With authors becoming more comfortable either DIYing their own book covers or having some good friends in their chapter who are excellent copyeditors or website designers (see above recession skills section), authors are feeling like self-publishing is definitely within their grasp. I think most authors I speak to are leaving traditional publishing on the table and participating in online pitches (Twitter is a common space for this) or saving their pennies to attend RWA National or great state conferences (New Jersey’s Romance Writers conference, Put Your Heart in a Book, is popular among mid-Atlantic writers for the number of New York editors who hear pitches at it). Somehow having control over publishing a book or two, while perhaps also looking at going the traditional route, is seen as more attractive then submitting manuscripts to chapter contests, and I can understand why.

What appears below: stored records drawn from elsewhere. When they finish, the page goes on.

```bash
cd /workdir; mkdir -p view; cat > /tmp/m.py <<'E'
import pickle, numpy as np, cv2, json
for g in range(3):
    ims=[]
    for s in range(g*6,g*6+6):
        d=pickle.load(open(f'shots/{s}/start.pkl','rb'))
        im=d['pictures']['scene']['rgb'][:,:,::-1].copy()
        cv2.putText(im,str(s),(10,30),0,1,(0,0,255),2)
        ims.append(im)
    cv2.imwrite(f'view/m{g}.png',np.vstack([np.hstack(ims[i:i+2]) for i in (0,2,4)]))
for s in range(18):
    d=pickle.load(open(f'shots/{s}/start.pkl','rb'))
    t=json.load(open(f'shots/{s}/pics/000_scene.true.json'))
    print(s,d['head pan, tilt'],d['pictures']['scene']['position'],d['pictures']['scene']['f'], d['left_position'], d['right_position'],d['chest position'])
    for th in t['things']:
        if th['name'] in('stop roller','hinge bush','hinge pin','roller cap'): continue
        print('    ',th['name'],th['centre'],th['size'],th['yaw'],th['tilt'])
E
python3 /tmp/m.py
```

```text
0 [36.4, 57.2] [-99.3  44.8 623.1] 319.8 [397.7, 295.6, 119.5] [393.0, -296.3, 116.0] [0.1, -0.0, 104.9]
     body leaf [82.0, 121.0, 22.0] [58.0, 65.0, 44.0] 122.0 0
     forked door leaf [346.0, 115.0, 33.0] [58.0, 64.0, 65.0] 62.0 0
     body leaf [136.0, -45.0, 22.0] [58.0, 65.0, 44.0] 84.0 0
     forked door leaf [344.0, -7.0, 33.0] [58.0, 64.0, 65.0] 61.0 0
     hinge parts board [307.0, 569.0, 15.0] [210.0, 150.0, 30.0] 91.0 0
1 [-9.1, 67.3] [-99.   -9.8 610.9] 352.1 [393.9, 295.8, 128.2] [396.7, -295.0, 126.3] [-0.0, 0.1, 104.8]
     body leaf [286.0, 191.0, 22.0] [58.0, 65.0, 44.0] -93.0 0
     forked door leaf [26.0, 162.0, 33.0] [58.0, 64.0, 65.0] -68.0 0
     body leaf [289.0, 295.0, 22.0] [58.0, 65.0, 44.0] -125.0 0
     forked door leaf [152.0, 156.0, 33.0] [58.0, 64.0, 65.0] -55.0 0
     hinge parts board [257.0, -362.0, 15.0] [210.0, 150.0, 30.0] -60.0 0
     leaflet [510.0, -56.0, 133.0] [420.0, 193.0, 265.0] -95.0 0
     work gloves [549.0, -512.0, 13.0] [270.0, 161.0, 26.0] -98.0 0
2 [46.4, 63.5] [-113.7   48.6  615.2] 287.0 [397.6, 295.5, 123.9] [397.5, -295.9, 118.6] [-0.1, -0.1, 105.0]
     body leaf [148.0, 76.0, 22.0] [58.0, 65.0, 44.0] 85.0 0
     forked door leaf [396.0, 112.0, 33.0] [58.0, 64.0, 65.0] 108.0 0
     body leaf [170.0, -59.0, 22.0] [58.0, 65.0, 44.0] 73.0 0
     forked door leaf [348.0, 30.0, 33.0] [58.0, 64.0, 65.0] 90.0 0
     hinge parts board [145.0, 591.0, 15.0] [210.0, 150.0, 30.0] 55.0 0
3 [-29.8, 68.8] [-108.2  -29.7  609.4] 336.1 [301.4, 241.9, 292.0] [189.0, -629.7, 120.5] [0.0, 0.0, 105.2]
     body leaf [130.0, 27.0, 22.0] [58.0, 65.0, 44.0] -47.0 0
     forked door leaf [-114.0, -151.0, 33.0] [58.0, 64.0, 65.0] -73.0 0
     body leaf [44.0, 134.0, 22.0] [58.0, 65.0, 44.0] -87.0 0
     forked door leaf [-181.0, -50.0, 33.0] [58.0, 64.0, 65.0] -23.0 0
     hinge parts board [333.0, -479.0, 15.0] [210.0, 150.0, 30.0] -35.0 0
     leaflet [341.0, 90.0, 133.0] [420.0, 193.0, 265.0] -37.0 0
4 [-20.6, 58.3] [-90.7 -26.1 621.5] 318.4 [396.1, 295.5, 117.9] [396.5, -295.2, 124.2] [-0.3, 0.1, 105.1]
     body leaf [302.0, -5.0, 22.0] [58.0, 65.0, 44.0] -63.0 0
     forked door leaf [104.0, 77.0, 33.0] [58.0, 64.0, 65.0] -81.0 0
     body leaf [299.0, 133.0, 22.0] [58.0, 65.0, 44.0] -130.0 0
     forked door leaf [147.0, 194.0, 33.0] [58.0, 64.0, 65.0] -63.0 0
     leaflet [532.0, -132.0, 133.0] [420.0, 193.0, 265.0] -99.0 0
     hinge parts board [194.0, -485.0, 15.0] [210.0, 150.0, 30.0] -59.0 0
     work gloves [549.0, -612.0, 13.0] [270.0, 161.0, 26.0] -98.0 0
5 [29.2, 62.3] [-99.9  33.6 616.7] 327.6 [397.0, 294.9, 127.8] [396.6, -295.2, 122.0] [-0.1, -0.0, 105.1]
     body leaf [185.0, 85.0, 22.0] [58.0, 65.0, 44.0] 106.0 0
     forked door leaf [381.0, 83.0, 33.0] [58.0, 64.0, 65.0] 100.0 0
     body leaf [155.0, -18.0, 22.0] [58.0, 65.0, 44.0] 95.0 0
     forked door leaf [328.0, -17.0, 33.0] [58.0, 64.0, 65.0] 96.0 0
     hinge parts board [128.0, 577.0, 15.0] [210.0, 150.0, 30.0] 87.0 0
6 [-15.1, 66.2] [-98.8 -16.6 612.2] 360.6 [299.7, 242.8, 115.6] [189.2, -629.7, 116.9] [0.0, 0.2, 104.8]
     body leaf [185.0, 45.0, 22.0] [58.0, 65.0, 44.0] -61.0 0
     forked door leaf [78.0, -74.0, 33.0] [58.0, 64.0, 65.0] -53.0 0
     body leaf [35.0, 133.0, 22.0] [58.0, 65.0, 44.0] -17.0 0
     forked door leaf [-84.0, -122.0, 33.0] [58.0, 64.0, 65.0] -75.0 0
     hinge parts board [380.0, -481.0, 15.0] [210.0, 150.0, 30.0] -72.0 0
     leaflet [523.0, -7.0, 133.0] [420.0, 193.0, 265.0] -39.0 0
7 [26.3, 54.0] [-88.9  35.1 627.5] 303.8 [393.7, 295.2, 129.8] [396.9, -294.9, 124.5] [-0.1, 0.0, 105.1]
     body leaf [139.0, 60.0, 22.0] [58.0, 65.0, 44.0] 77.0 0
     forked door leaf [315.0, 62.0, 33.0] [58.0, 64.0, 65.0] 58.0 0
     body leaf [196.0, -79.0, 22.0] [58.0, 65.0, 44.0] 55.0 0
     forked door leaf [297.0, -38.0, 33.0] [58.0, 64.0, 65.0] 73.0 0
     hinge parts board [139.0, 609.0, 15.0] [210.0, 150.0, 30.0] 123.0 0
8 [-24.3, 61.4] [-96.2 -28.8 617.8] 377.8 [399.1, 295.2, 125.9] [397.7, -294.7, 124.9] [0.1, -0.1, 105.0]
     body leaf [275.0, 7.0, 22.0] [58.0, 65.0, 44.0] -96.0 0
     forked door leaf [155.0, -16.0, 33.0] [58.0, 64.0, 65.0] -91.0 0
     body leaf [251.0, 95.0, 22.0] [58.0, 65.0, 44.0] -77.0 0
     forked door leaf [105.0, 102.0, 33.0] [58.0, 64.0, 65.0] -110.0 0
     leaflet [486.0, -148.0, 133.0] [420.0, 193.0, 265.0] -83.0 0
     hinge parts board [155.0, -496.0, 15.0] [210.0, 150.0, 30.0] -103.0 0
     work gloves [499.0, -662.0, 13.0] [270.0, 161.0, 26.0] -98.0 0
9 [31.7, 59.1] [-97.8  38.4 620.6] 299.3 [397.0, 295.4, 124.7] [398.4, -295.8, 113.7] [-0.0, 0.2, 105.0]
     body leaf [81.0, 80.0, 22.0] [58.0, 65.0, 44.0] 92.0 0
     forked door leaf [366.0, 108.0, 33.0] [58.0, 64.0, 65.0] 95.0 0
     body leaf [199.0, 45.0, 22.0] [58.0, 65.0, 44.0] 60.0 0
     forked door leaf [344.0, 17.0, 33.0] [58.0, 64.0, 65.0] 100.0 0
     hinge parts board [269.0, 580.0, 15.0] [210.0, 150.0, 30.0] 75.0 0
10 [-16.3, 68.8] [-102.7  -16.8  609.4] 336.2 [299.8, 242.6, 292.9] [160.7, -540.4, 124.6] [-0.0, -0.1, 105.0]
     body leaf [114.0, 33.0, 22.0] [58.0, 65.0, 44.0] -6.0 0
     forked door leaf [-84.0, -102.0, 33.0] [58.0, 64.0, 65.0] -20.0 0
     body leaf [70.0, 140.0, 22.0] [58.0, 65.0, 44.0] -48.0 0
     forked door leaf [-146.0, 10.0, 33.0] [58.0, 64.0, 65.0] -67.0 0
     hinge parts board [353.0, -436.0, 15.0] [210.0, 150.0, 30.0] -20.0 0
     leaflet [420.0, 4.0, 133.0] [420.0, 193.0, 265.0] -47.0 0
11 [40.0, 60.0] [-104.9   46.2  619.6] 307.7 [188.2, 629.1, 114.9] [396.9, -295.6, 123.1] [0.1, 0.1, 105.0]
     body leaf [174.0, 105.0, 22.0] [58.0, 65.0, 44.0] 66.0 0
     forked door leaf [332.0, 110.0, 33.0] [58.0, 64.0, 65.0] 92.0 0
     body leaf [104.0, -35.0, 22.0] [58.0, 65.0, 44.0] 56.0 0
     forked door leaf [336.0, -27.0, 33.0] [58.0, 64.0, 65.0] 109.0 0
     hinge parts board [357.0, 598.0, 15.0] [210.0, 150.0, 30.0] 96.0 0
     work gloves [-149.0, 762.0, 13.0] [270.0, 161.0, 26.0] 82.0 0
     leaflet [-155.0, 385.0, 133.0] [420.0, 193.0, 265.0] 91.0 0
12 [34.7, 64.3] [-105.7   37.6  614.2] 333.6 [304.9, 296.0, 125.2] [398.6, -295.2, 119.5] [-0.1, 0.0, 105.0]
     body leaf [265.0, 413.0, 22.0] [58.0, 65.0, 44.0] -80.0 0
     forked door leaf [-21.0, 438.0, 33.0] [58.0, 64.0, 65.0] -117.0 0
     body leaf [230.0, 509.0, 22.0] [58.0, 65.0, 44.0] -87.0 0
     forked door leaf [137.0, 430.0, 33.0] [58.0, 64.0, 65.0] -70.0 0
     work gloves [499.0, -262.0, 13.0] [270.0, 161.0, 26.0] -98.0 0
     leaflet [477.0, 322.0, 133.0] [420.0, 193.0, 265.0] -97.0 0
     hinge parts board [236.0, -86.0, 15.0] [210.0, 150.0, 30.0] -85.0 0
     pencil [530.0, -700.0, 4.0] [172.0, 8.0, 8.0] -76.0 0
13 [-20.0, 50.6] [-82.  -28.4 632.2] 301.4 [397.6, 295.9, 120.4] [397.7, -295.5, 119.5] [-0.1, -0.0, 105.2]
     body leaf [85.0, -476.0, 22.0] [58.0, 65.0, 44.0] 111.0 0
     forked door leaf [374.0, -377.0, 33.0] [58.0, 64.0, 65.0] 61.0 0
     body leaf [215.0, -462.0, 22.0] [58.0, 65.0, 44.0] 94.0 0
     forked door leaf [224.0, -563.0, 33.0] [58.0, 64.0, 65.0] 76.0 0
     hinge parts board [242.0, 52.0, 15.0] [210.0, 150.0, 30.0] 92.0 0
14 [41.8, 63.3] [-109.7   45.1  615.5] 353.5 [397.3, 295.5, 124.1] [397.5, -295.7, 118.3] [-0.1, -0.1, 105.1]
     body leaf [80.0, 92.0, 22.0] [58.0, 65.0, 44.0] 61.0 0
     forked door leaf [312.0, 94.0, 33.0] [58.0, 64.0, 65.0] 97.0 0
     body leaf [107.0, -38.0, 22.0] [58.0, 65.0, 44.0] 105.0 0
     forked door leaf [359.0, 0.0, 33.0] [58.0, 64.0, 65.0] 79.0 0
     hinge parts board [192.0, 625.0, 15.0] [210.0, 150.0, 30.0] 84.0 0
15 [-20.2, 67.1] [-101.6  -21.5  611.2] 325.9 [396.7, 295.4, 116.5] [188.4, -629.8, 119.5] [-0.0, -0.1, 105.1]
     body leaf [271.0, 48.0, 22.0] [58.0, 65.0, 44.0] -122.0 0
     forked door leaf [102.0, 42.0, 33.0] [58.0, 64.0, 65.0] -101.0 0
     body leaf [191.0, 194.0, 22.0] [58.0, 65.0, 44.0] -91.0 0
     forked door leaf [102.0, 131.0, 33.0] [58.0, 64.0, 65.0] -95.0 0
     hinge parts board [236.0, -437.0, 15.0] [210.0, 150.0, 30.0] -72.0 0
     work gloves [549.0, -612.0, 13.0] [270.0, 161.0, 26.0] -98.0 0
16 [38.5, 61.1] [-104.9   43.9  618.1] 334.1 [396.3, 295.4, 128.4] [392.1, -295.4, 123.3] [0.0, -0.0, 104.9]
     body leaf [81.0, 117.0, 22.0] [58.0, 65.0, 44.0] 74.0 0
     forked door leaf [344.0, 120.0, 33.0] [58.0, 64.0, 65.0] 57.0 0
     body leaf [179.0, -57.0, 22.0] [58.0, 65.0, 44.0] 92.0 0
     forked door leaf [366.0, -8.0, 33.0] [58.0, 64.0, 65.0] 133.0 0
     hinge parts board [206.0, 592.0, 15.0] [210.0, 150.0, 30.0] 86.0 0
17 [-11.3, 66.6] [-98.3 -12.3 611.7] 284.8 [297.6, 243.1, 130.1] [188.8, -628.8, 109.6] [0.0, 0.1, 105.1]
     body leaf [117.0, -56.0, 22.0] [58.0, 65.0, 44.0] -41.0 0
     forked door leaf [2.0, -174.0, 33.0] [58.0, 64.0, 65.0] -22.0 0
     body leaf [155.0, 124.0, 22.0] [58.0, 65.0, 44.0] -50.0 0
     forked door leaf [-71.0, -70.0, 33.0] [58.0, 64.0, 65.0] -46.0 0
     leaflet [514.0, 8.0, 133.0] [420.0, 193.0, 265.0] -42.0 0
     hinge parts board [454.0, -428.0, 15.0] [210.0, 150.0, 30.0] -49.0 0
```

How Chapter Contests Could Evolve

Awesome chapters like mine (I had to show our killer logo designed by the ever-so-talented Vikki Jankowski, our president) are eager to combine our efforts with other chapters. Who is with us? What would that look like?

Looking at the above pressures and taking a new approach to chapter contests is the answer to save the genre. The goal is to help writers get published, right? The foremost piece to consider is that there are chapter costs to pay judges (good ones) for their time. Why are we all so separate as chapters even though each of us belongs to RWA? If several chapters in my home state of Pennsylvania could band together with some New Jersey chapters and the awesome Maryland Romance Writers, think of how much money we could offer as a prize or to pay the fee of a big name judge!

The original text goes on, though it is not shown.